Just like healthcare costs and coverage, job creation can either be nurtured simply and effectively, or politicians can talk big, tinker, and accomplish little. Rest assured, Obama will get a jobs bill and victory will be declared. No, he won't accomplish an improvement in employment by simply lowering corporate income taxes or the highest personal, marginal rates paid by business owners of Sub Ss or LLCs. That would never happen as it would make sense. Jobs legislation will need to be targeted so social goals and constituencies can be served. Power must be preserved. The mid-term elections must maintain the Democratic majority and 10+ percent unemployment will not accomplish that. So, let the jobs tinkering begin.

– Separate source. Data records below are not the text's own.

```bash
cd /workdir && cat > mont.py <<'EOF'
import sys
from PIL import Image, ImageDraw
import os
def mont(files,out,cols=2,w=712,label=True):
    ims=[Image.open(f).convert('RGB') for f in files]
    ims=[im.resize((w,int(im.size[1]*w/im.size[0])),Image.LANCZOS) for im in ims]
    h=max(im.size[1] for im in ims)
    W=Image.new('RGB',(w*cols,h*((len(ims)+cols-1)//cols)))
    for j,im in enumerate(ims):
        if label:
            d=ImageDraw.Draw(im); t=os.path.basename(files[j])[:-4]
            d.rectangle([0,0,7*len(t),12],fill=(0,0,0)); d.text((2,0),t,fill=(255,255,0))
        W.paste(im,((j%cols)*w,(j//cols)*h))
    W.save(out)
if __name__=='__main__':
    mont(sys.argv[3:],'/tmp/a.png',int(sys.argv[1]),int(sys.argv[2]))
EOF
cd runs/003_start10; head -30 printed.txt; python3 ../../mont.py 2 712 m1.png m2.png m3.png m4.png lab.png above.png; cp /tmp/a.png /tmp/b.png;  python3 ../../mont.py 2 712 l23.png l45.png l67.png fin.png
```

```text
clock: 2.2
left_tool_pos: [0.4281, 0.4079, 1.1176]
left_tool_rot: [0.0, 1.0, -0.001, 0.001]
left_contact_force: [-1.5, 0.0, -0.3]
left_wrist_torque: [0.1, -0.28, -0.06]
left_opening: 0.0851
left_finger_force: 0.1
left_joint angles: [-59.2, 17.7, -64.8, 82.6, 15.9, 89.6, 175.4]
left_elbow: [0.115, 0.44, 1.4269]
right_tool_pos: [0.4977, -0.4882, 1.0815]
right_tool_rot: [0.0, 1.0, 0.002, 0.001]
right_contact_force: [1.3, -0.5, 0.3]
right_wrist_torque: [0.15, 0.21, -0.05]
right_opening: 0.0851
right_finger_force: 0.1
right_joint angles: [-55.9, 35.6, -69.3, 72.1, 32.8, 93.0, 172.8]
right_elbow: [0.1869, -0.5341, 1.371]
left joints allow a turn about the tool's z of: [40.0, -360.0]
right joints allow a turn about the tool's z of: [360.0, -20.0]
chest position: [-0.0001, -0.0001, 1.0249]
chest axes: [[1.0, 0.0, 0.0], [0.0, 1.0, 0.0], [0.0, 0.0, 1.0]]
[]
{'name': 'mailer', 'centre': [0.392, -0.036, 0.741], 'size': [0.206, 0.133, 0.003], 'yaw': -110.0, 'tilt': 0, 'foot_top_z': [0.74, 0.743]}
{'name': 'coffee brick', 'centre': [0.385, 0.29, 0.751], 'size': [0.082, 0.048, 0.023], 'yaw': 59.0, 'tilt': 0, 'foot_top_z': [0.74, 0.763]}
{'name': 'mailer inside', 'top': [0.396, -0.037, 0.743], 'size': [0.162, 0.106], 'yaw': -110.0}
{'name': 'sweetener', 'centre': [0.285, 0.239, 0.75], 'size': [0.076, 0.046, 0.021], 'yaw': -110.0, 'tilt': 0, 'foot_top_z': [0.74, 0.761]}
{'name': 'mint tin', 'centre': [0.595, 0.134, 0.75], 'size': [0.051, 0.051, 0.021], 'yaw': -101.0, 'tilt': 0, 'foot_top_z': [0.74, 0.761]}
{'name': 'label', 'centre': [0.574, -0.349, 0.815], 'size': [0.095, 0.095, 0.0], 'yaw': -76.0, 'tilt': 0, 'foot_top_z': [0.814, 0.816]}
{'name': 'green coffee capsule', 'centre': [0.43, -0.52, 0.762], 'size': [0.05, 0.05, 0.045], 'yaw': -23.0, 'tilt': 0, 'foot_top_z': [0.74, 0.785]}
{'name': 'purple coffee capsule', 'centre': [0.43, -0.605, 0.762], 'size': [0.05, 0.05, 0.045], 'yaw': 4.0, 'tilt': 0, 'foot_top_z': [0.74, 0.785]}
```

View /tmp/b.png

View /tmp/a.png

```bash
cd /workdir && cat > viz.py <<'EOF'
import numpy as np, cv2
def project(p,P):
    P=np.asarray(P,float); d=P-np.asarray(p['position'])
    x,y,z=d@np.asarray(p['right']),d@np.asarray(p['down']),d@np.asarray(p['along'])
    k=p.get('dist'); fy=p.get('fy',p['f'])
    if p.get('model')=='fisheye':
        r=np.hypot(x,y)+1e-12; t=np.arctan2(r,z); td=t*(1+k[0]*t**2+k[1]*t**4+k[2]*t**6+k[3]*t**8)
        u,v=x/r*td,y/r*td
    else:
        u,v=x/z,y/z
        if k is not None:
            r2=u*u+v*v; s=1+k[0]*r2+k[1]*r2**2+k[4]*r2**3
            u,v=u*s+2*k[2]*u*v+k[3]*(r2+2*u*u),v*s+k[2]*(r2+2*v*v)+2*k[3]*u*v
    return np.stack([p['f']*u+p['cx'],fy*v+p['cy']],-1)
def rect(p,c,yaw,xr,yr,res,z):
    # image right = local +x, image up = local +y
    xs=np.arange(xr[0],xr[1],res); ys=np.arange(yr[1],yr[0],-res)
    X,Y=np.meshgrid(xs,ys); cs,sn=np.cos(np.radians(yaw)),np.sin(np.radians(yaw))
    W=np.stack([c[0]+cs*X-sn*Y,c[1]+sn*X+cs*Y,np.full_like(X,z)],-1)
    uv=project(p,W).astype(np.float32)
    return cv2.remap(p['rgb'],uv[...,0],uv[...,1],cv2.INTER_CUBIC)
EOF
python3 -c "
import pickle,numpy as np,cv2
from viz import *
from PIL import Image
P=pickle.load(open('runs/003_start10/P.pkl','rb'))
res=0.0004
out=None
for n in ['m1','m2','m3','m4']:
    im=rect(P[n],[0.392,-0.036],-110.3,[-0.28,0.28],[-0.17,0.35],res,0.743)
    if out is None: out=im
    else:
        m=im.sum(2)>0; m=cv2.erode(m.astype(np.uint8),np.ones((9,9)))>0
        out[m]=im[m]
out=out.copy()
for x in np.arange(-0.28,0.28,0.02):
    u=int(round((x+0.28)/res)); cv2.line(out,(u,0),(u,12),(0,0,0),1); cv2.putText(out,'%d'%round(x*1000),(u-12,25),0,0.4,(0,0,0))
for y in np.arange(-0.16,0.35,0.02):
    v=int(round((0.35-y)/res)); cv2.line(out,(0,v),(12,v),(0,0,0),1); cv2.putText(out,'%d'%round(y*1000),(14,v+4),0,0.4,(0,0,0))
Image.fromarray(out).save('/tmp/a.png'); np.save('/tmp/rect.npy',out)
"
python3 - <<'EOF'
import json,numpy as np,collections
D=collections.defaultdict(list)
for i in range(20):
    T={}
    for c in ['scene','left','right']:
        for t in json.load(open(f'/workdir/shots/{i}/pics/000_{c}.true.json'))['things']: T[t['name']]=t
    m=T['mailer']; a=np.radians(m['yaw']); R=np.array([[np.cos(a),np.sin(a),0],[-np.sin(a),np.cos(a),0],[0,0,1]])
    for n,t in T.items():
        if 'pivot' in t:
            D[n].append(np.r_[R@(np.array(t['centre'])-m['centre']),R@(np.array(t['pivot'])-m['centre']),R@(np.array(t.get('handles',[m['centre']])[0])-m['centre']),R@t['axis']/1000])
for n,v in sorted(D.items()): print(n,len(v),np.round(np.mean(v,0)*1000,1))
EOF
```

What private sector growth can Democrats tolerate? The list is short: green jobs in sustainable energy, unionized workforces in manufacturing, the entertainment industry, design and construction of government building projects, data processing that consolidates and improves medical recordkeeping, and agriculture. These constituencies are apt to receive extra assistance.

We will see a general investment tax credit for the purchase of capital goods or additional employment. Capital goods purchases and employment growth in targeted industries will see an expanded tax incentive. Wind and solar projects, energy efficient appliances and transportation, almost any item manufactured and exported by a union member, will attain special status in the name of job creation. Rebuilding the construction industry with unionized labor by funding more school and transportation projects. None of this will be called stimulus as that has become synonymous with wasteful spending. In 2010 we will have job creation. Democrats will attempt to sound like Republicans.

Capital goods manufacturers that export will see an ITC driven sales boom on top of the weak dollar benefit.The likes of Cat, Deere,Trinity and Valmont, among others, will see revenue growth. Even in a "U" recovery some stocks will appreciate and select American manufacturing companies may benefit from Obama's next victory. Forget about the additional debt and taxation that will accompany, like healthcare reform, the job creation "success"as it won't cause credit and inflationary problems for several years. It will be a "victory" or the Republicans will get a chance to get change correct.

Back to stocks, Deere, while certainly not cheaply priced, is an unionized exporter that serves the agriculture and construction industries and might be a place to park a few dollars while Obama creates jobs,jobs,jobs.

Tuesday, November 3, 2009


Last month I wrote a positive article on why I liked Smart balance. At that time SMBL was selling for $5.90 and I found that figure a reasonable entry point. Two important things have happened since that time. First, the price declined steadily to a low of around $5 and change, making it nearly 20 percent cheaper. Second, today the company announced that it was rolling out its milk products nationwide beginning in January, 2010.

I liked the company at $5.90, so I was very happy to see it go lower. I now own more shares. The milk rollout is exciting. The company says the results of their test market this year in Florida was very favorable. That's good news as milk is a bigger market than spreads. Second, it's good to have feedback that some consumers are still willing to buy premium products in a very difficult economy.

The rollout will eat up some cash, but the company's structure lets them tackle nationwide distribution relatively conservative. Remember, SMBL doesn't own manufacturing or packaging plants. It's all contracted and they announced that they have assembled their dairy partners for the milk venture. The success of the spreads assures shelf space in the milk case.

Nationwide milk distribution and consumer acceptance positions the company well in its quest to become a billion dollar organization. Steve Hughes and his team have the expertise and nads to take on a major, although calculated, expansion in the midst of a difficult economy. They continue to execute their well thought out plan.

I remain encouraged by SMBL's progress and can't wait for 5 years to elapse. Shareholders will be nicely rewarded.